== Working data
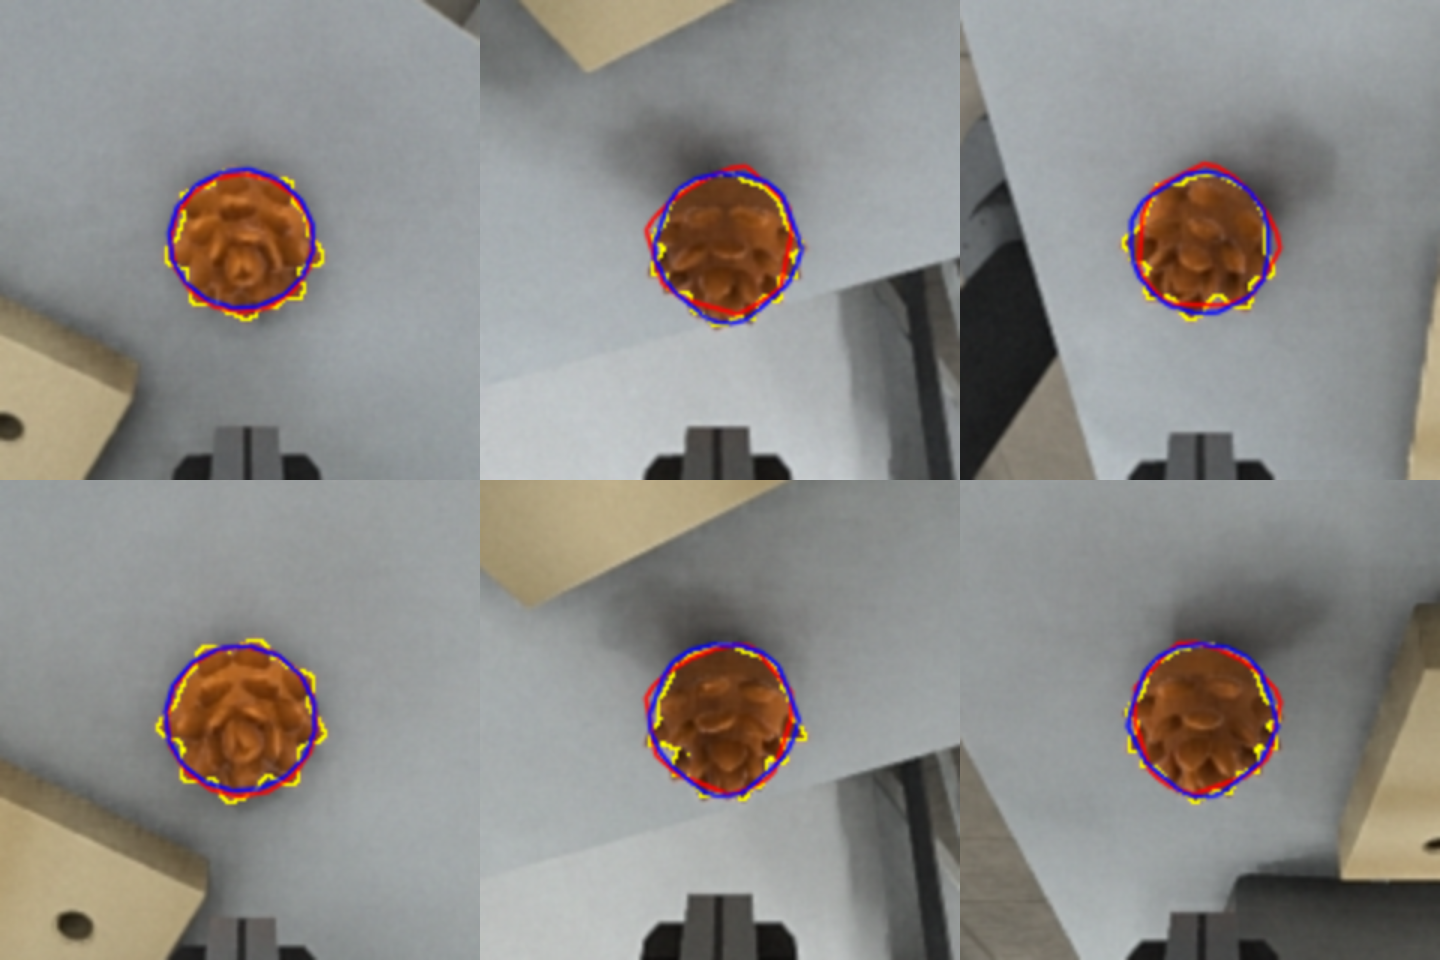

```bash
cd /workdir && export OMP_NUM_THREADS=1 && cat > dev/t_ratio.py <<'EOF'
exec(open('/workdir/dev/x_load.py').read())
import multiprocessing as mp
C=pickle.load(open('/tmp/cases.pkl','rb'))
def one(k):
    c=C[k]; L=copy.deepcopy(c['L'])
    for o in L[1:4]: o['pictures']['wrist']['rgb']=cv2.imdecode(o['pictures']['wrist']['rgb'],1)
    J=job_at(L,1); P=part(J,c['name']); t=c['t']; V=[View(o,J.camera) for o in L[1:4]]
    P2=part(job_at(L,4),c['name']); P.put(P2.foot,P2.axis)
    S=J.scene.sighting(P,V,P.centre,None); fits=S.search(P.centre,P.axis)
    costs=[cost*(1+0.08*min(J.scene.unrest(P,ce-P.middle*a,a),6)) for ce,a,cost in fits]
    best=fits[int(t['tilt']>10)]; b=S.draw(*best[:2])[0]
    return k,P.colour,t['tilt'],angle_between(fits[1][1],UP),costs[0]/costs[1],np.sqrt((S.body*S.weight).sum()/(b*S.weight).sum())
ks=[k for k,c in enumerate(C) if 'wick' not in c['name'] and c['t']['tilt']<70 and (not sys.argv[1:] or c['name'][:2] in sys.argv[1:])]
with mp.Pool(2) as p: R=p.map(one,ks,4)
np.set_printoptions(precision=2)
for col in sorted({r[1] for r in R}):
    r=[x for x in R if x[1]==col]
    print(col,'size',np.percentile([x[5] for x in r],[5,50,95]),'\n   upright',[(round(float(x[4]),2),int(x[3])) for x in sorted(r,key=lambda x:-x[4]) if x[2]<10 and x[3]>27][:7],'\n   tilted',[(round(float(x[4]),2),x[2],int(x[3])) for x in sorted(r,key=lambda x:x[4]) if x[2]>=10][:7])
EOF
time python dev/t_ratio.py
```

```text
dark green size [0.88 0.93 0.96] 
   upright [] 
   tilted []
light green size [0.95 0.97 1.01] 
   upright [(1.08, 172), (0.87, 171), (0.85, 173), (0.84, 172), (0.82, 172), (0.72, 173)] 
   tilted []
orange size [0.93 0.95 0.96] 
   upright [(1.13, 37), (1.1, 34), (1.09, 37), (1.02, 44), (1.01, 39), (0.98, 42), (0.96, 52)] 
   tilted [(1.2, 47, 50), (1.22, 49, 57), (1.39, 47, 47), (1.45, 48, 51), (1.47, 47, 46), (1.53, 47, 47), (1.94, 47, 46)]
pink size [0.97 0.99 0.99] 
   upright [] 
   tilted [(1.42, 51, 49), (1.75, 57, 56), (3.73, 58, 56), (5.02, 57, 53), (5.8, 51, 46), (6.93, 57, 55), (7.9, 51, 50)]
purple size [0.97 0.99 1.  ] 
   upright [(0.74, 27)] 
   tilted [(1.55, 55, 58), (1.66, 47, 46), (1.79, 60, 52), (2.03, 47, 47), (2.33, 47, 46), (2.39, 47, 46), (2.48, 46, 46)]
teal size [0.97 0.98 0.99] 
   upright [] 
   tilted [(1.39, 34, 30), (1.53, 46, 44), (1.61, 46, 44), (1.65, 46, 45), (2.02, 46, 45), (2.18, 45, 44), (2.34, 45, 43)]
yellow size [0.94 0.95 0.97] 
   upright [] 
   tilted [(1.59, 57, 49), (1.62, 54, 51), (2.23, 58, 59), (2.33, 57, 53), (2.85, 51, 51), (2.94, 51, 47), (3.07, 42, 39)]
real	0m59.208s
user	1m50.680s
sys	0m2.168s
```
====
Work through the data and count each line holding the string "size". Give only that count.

8